Signé en 1949 au début de « La guerre froide » cette alliance quarante années après, au lendemain de la chute de l’URSS, n’avait plus de raison d’exister. Malgré cela, le delitement des pays de l’est lui en founissant l’occasion, l’organisation atlantique profitait des faiblesses existantes pour s’élargir par l’intégration de quelques pays d’Europe centrale (Pologne, Hongrie, Roumanie).
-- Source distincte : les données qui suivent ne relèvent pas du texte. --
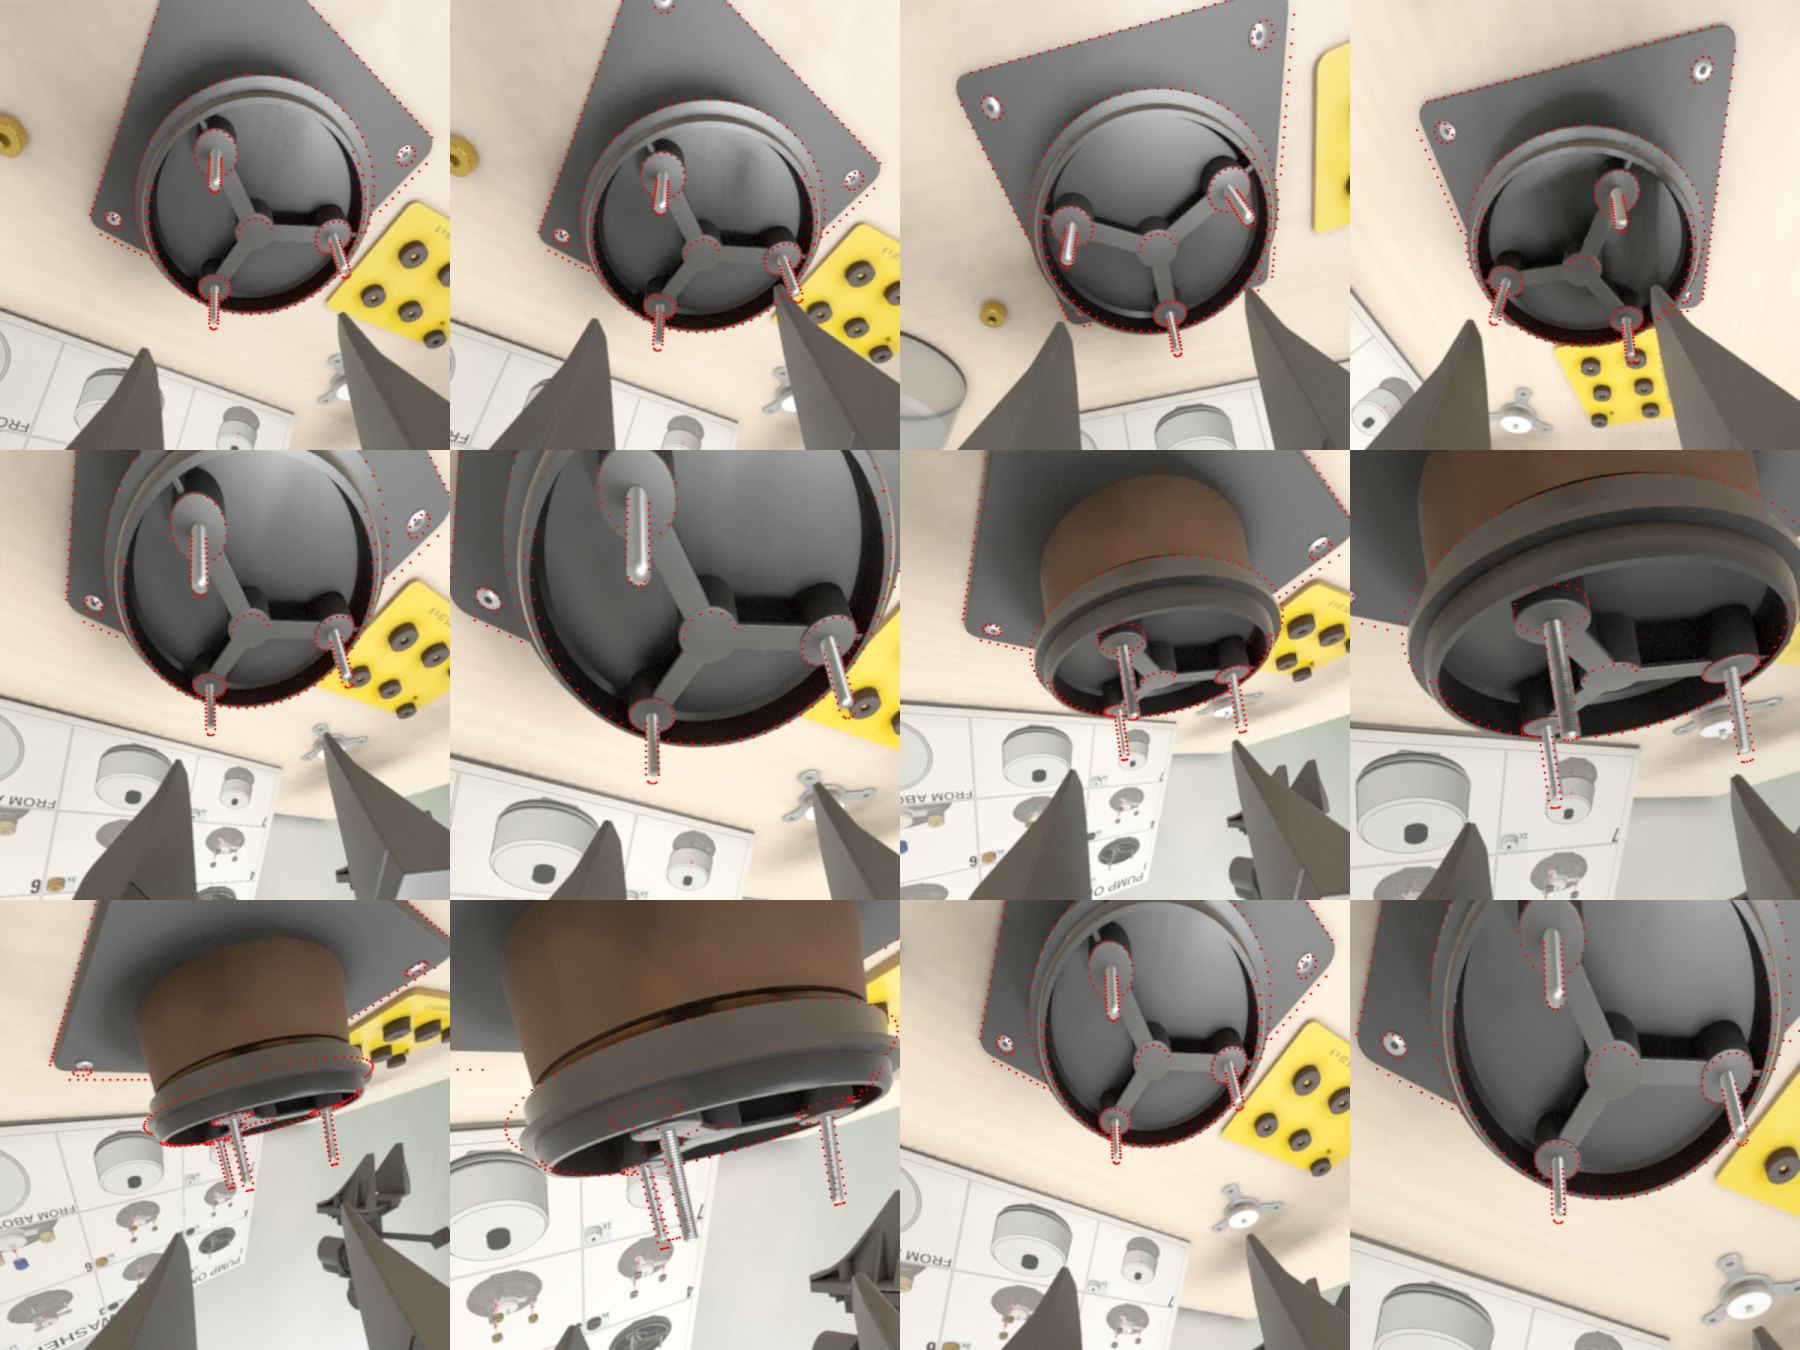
Quel intérêt peut revêtir aujourd’hui le maintien dans quelque bloc militaire que ce soit, lorsqu’il est évident comme nous le prouve quotidiennement la situation internationale que la seule menace qui pèse actuellement sur notre pays, sur l’Europe est celle du terrorisme ? Loin de toute coalition militaire, le combat à mener contre cette menace permanente, consiste à éradiquer ses causes profondes que sont la pauvreté, l’absence d’instruction, la corruption, tout ce qui peut maintenir un peuple dans l’ignorance. L’OTAN est ici impuissante.

La persistance des Etats-Unis à faire de cette organisation son « bras armé »risque d’entrainer,notre pays, l’Europe, dans une spirale d’agressions envers les différents ennemis de Trump. Actuellement un nombre important de bombes américaines sont positionnées sous couvert de l’OTAN dans divers pays de l’U.E.. Essentiellement tournées vers l’est, elles dépendent pour leur utilisation de la seule volonté des Etats-Unis. L’organisation atlantique, et le complexe militaro-industriel qui la soutien ont besoin de s’inventer un ennemi pour justifier les énormes budgets militaires des pays qui la composent (ils devraient dépasser 1000 milliards de dollars en 2019 ).
Une telle situation souffre des relations difficiles entre l’OTAN et l’ONU, la prédominance agressive des intérêts américains dans la première, portant préjudice aux interventions légales de la seconde . Thèse confirmée par l’intervention de Bush et Blair en Irak sans consultation de l’ONU .

En conclusion comme nous le montrons dans ce numéro les principales garanties d’une sécurité collectives en Europe sont : le retrait de l’OTAN, et agir pour faire de l’Europe la première zone de l’hémisphère nord exempte d’arme nucléaire.